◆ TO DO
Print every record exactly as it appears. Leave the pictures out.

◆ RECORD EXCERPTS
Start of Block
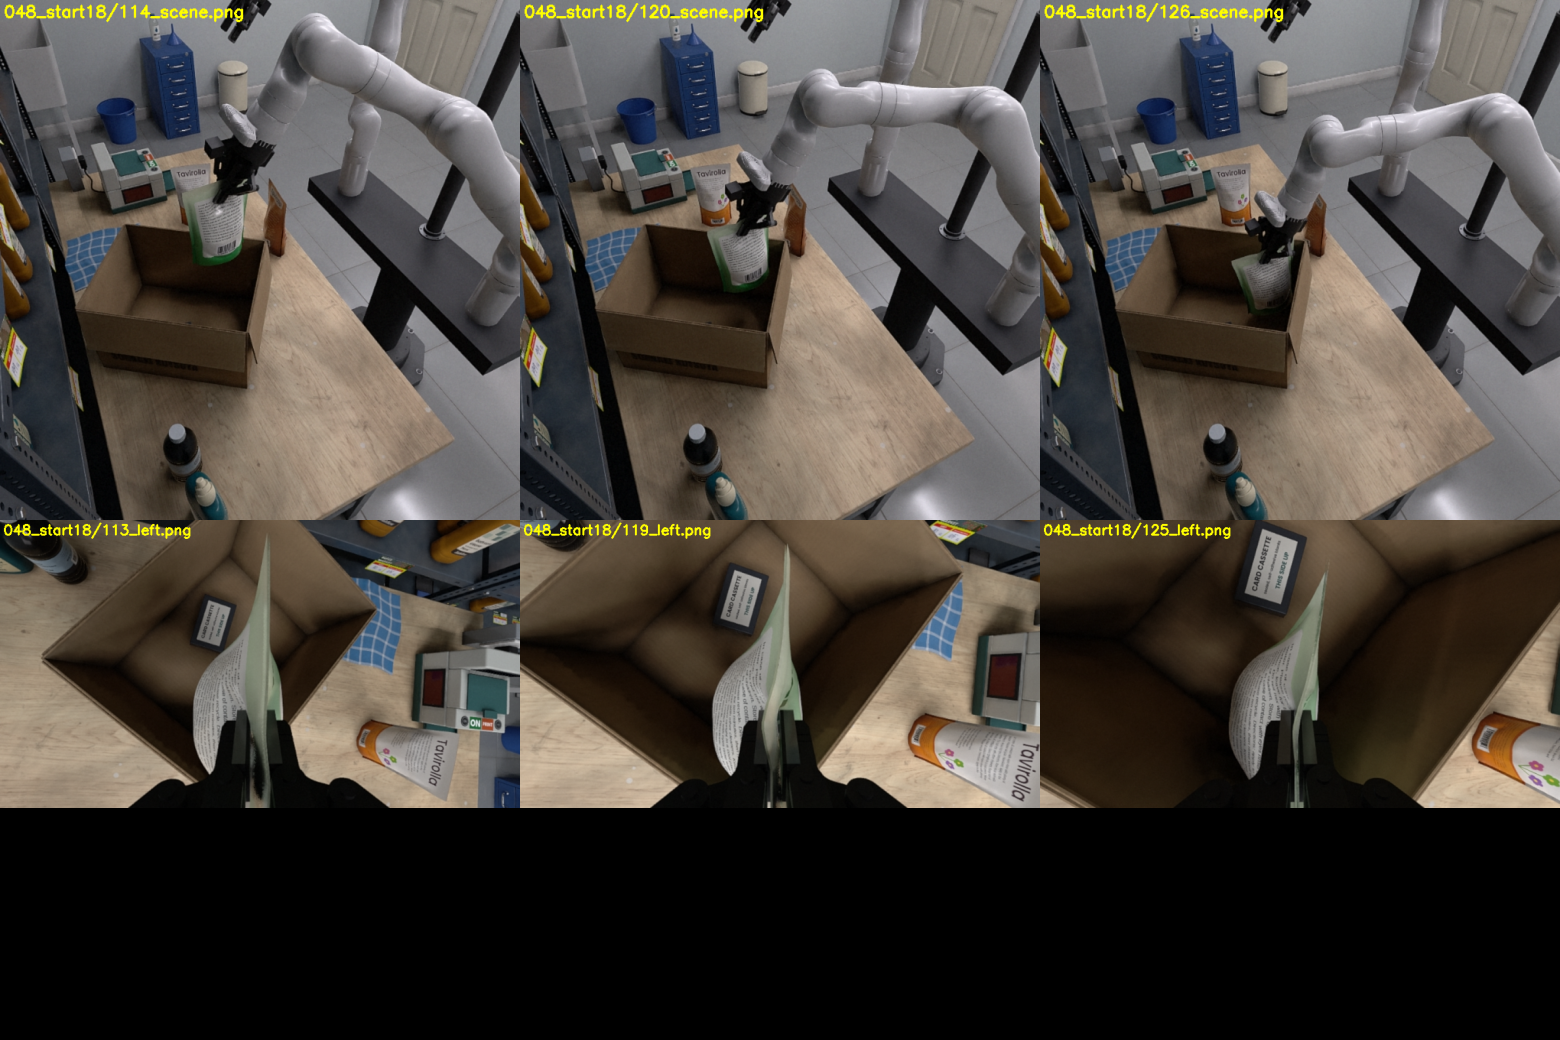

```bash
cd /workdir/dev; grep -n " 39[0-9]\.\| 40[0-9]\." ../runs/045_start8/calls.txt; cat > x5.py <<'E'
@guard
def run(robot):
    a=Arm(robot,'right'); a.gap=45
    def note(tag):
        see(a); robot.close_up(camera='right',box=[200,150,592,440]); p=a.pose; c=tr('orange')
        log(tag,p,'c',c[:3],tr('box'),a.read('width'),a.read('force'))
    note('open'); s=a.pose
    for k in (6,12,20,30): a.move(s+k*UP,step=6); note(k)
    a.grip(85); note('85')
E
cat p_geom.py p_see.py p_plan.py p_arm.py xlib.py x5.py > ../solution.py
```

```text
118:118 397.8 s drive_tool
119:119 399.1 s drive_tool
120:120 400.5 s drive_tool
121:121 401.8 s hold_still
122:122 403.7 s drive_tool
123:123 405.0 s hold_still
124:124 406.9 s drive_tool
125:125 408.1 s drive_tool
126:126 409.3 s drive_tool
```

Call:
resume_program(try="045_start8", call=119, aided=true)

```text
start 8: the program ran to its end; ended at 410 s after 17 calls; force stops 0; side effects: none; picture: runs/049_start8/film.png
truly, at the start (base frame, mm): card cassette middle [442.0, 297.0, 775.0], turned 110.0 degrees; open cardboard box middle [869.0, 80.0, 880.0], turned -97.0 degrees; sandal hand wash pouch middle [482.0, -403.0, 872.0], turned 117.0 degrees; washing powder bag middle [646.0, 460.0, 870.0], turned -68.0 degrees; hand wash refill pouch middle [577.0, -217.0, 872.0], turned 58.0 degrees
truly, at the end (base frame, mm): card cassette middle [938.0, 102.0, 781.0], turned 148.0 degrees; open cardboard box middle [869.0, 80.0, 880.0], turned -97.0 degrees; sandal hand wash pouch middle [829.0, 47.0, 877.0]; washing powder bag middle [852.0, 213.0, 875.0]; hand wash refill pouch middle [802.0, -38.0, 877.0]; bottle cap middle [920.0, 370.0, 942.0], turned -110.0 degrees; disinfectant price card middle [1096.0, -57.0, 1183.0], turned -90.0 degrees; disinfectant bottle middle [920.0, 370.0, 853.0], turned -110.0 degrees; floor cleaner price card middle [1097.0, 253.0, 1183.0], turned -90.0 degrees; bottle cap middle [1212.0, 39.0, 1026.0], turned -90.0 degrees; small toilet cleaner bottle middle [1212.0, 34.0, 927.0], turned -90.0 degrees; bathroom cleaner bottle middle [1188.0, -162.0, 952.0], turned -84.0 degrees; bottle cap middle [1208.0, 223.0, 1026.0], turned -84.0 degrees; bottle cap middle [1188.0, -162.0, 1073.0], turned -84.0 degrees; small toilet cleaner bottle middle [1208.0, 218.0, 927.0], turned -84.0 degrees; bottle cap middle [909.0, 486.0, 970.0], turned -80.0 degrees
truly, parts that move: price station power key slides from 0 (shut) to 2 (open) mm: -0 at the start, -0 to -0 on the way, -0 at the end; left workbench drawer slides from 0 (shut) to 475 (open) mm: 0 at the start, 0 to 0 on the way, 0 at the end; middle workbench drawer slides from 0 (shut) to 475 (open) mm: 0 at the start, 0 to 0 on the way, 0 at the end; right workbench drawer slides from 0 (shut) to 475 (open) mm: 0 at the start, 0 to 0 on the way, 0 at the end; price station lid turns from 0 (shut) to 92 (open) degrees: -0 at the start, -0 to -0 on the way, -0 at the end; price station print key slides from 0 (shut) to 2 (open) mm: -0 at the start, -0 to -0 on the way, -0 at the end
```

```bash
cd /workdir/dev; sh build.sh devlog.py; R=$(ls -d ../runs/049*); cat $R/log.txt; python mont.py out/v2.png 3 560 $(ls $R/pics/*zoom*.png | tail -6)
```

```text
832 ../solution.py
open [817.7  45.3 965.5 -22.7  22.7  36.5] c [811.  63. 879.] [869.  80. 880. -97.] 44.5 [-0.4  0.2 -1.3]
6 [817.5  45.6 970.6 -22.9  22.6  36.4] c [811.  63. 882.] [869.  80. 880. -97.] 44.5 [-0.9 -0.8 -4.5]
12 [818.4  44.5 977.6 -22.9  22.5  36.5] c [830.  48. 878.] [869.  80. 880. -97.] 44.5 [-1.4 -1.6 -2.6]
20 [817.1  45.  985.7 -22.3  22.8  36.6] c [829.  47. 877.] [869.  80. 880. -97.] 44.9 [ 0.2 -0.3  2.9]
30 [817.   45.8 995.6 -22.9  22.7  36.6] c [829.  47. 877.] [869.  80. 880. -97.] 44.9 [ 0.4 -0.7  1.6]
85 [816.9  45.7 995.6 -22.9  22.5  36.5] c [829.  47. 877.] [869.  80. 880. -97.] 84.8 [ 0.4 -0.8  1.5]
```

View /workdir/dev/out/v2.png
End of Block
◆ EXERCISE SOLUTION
```bash
cd /workdir/dev; grep -n " 39[0-9]\.\| 40[0-9]\." ../runs/045_start8/calls.txt; cat > x5.py <<'E'
@guard
def run(robot):
    a=Arm(robot,'right'); a.gap=45
    def note(tag):
        see(a); robot.close_up(camera='right',box=[200,150,592,440]); p=a.pose; c=tr('orange')
        log(tag,p,'c',c[:3],tr('box'),a.read('width'),a.read('force'))
    note('open'); s=a.pose
    for k in (6,12,20,30): a.move(s+k*UP,step=6); note(k)
    a.grip(85); note('85')
E
cat p_geom.py p_see.py p_plan.py p_arm.py xlib.py x5.py > ../solution.py
```

```text
118:118 397.8 s drive_tool
119:119 399.1 s drive_tool
120:120 400.5 s drive_tool
121:121 401.8 s hold_still
122:122 403.7 s drive_tool
123:123 405.0 s hold_still
124:124 406.9 s drive_tool
125:125 408.1 s drive_tool
126:126 409.3 s drive_tool
```

Call:
resume_program(try="045_start8", call=119, aided=true)

```text
start 8: the program ran to its end; ended at 410 s after 17 calls; force stops 0; side effects: none; picture: runs/049_start8/film.png
truly, at the start (base frame, mm): card cassette middle [442.0, 297.0, 775.0], turned 110.0 degrees; open cardboard box middle [869.0, 80.0, 880.0], turned -97.0 degrees; sandal hand wash pouch middle [482.0, -403.0, 872.0], turned 117.0 degrees; washing powder bag middle [646.0, 460.0, 870.0], turned -68.0 degrees; hand wash refill pouch middle [577.0, -217.0, 872.0], turned 58.0 degrees
truly, at the end (base frame, mm): card cassette middle [938.0, 102.0, 781.0], turned 148.0 degrees; open cardboard box middle [869.0, 80.0, 880.0], turned -97.0 degrees; sandal hand wash pouch middle [829.0, 47.0, 877.0]; washing powder bag middle [852.0, 213.0, 875.0]; hand wash refill pouch middle [802.0, -38.0, 877.0]; bottle cap middle [920.0, 370.0, 942.0], turned -110.0 degrees; disinfectant price card middle [1096.0, -57.0, 1183.0], turned -90.0 degrees; disinfectant bottle middle [920.0, 370.0, 853.0], turned -110.0 degrees; floor cleaner price card middle [1097.0, 253.0, 1183.0], turned -90.0 degrees; bottle cap middle [1212.0, 39.0, 1026.0], turned -90.0 degrees; small toilet cleaner bottle middle [1212.0, 34.0, 927.0], turned -90.0 degrees; bathroom cleaner bottle middle [1188.0, -162.0, 952.0], turned -84.0 degrees; bottle cap middle [1208.0, 223.0, 1026.0], turned -84.0 degrees; bottle cap middle [1188.0, -162.0, 1073.0], turned -84.0 degrees; small toilet cleaner bottle middle [1208.0, 218.0, 927.0], turned -84.0 degrees; bottle cap middle [909.0, 486.0, 970.0], turned -80.0 degrees
truly, parts that move: price station power key slides from 0 (shut) to 2 (open) mm: -0 at the start, -0 to -0 on the way, -0 at the end; left workbench drawer slides from 0 (shut) to 475 (open) mm: 0 at the start, 0 to 0 on the way, 0 at the end; middle workbench drawer slides from 0 (shut) to 475 (open) mm: 0 at the start, 0 to 0 on the way, 0 at the end; right workbench drawer slides from 0 (shut) to 475 (open) mm: 0 at the start, 0 to 0 on the way, 0 at the end; price station lid turns from 0 (shut) to 92 (open) degrees: -0 at the start, -0 to -0 on the way, -0 at the end; price station print key slides from 0 (shut) to 2 (open) mm: -0 at the start, -0 to -0 on the way, -0 at the end
```

```bash
cd /workdir/dev; sh build.sh devlog.py; R=$(ls -d ../runs/049*); cat $R/log.txt; python mont.py out/v2.png 3 560 $(ls $R/pics/*zoom*.png | tail -6)
```

```text
832 ../solution.py
open [817.7  45.3 965.5 -22.7  22.7  36.5] c [811.  63. 879.] [869.  80. 880. -97.] 44.5 [-0.4  0.2 -1.3]
6 [817.5  45.6 970.6 -22.9  22.6  36.4] c [811.  63. 882.] [869.  80. 880. -97.] 44.5 [-0.9 -0.8 -4.5]
12 [818.4  44.5 977.6 -22.9  22.5  36.5] c [830.  48. 878.] [869.  80. 880. -97.] 44.5 [-1.4 -1.6 -2.6]
20 [817.1  45.  985.7 -22.3  22.8  36.6] c [829.  47. 877.] [869.  80. 880. -97.] 44.9 [ 0.2 -0.3  2.9]
30 [817.   45.8 995.6 -22.9  22.7  36.6] c [829.  47. 877.] [869.  80. 880. -97.] 44.9 [ 0.4 -0.7  1.6]
85 [816.9  45.7 995.6 -22.9  22.5  36.5] c [829.  47. 877.] [869.  80. 880. -97.] 84.8 [ 0.4 -0.8  1.5]
```

View /workdir/dev/out/v2.png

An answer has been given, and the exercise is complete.